If only we had a way to keep these truths in the forefront of our consciousness.
And we do. Given to us by Jesus is the cleverest of ways, what we call the Eucharist. For this practice, meant to be integral to our everyday life is as good a way as we will ever find.
It is interesting to note that Jesus’ sharing of his body and blood were informal, everyday affairs. The Last Supper was a raucous as a large family dinner, such as our Thanksgiving, could be. There were men, women and children all around. Everyone was talking, and, in all probability, time for announcements and common prayer and singular focus was limited in duration. The sharing of his body and blood was a part of the meal, not separate.
After the resurrection, the two disciples on the way to Emmaus who brought Jesus to their place of rest that evening “recognized him in the breaking of the bread.” This does not sound too formalized, too ritualized, too set apart, too “sanctified” and “hallowed.” This sounds like an integration into everyday life.

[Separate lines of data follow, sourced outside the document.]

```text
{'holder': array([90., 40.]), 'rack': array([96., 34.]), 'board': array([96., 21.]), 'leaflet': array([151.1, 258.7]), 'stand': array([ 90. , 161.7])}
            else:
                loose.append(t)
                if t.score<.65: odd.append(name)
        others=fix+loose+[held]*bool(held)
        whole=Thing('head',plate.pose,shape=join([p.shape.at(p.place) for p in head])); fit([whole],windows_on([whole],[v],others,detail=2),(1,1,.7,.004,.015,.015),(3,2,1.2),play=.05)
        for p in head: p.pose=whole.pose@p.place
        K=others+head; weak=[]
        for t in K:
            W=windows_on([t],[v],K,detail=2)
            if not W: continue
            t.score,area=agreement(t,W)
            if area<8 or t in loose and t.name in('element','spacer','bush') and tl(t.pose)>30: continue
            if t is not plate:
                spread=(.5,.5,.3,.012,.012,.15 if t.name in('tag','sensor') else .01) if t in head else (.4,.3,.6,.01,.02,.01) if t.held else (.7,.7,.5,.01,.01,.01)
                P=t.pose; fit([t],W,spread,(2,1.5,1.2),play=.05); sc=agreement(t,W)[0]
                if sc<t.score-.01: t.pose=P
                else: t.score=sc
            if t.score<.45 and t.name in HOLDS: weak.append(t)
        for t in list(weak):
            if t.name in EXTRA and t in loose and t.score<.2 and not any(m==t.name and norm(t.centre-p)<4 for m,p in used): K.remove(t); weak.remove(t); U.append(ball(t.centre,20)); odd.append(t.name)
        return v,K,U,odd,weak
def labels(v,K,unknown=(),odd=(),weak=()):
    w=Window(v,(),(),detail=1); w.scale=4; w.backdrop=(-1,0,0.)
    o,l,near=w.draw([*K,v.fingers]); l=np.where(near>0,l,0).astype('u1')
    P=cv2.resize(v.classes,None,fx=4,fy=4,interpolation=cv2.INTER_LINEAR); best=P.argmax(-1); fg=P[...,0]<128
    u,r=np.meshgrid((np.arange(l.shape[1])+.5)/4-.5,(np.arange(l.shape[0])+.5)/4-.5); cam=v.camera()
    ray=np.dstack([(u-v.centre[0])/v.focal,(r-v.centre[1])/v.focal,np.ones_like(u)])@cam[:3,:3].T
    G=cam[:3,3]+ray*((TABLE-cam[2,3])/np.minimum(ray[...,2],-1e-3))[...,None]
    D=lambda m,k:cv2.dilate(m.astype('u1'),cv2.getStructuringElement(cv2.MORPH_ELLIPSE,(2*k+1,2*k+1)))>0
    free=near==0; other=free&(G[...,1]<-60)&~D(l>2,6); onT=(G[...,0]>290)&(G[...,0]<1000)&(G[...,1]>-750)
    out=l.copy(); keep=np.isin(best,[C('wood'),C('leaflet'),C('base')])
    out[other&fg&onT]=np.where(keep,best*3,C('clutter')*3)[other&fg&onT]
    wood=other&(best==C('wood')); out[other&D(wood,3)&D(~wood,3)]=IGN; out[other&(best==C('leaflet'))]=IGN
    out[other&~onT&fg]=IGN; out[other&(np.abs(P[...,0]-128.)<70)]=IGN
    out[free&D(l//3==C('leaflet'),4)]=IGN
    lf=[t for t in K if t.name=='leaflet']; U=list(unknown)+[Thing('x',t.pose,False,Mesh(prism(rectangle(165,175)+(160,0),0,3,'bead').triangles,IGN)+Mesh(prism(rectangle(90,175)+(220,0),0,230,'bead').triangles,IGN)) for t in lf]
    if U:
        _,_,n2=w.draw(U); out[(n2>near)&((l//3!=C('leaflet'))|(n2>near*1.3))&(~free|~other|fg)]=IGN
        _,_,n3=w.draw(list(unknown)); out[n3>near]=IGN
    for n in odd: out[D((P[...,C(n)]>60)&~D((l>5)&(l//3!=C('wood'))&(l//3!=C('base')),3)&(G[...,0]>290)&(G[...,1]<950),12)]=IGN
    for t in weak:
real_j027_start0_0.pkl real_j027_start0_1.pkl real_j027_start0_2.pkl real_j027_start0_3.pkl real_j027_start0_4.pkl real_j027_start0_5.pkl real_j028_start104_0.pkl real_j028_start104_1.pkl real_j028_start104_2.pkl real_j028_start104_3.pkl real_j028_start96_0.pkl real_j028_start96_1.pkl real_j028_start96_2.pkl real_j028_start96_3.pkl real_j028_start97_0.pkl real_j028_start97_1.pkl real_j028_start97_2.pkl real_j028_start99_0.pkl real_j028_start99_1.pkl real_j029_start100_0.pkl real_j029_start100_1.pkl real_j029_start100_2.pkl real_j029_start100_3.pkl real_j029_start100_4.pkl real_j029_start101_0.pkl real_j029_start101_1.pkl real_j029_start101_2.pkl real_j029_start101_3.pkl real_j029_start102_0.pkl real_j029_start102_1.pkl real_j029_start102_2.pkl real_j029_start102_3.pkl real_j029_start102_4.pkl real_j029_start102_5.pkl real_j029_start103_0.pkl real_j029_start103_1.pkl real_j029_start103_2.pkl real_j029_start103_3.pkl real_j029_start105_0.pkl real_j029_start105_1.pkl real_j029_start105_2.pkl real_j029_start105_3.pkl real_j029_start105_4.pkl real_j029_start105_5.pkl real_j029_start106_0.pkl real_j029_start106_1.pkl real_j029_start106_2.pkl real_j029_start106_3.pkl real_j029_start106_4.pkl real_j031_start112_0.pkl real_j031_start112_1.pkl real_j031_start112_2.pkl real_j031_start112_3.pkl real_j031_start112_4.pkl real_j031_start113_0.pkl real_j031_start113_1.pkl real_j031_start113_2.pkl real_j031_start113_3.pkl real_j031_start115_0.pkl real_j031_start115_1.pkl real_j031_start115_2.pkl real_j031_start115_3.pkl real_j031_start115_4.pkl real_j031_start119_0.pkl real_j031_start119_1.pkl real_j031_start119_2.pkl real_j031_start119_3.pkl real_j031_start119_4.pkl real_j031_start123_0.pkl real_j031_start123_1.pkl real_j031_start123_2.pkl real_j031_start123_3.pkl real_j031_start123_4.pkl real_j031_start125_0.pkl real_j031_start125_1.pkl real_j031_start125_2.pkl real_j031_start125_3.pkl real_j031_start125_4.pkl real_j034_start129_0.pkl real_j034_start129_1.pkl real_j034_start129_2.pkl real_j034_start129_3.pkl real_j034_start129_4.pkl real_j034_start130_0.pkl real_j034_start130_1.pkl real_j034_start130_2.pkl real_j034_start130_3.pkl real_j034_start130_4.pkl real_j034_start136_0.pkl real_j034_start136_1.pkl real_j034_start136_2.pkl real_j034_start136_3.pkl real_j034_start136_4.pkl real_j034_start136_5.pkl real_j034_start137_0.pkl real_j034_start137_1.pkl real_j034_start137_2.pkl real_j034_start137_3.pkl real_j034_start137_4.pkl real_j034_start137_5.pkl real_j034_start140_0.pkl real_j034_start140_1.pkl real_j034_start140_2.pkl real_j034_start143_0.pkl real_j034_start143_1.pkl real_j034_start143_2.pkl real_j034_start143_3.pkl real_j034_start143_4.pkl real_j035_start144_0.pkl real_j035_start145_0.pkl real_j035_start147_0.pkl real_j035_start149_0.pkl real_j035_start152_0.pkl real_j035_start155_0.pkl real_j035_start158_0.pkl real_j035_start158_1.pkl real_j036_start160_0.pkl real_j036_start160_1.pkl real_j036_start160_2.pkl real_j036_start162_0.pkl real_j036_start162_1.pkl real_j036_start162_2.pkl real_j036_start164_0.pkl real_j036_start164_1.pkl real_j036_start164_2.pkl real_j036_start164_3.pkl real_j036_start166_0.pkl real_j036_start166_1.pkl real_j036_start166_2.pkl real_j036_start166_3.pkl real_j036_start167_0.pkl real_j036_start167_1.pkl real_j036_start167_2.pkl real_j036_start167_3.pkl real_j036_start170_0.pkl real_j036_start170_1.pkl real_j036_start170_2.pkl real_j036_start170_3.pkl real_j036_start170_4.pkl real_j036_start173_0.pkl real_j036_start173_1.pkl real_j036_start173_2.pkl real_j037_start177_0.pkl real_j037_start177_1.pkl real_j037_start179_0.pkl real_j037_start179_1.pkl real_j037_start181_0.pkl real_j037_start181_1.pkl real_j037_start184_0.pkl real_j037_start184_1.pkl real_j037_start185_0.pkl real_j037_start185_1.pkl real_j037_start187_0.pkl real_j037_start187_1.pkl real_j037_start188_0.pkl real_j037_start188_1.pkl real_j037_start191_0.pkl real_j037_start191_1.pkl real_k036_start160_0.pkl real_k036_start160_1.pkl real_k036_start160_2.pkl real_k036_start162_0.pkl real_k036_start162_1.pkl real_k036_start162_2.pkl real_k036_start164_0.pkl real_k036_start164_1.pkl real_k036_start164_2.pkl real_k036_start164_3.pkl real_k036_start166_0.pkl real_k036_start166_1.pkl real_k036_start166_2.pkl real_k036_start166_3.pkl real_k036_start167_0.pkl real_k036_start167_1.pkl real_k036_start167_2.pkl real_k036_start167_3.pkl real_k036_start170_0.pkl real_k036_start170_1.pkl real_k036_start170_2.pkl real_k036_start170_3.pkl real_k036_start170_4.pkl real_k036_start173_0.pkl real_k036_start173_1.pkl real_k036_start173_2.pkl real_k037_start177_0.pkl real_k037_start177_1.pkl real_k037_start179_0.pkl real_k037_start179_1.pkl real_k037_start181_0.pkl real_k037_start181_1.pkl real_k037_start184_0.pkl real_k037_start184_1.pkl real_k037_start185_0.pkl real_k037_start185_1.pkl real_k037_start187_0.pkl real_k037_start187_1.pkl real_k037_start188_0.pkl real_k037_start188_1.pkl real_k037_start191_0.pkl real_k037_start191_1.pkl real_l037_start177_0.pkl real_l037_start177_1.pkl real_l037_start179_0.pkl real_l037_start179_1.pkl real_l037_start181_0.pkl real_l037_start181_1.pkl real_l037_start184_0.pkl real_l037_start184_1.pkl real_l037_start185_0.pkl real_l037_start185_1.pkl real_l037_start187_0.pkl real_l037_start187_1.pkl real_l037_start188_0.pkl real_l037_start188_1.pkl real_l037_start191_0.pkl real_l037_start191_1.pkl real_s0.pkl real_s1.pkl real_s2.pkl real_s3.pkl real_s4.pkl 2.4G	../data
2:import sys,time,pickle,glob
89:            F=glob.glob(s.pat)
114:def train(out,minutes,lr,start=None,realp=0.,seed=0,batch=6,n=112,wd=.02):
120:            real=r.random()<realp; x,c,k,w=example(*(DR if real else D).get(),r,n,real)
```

How much of a disservice to Jesus’ intention do we not give this great gift, when we make its reception a distant, ritualized, solemnified for only certain consecrated hands, taken out of daily life experiences? Should we really store that which is to direct us to a higher understanding in a gold tabernacle, reverence it in a monstrance, or adore it all night long – or should we honor it in its more profound presence in the other reflections of God we meet daily? Do we defeat its purpose by only participating in this ritual away from our homes, away from our daily lives, once a week or once a month? Have we sapped most of the meaning out of what Jesus left us as the most practical way to connect with his primary teaching?
This is important. Jesus gave us a way to help us to remember the most substantive of his teachings, the part which makes everything else make sense, which brings it all together. Should this not be a part of our everyday lives? Should we not find a way to do it often?
In the early church, celebration of the body and blood of Jesus was not necessarily solemnized by a priest. It was done by the head of the family or friends gathered. We can do it that way again today. And we should.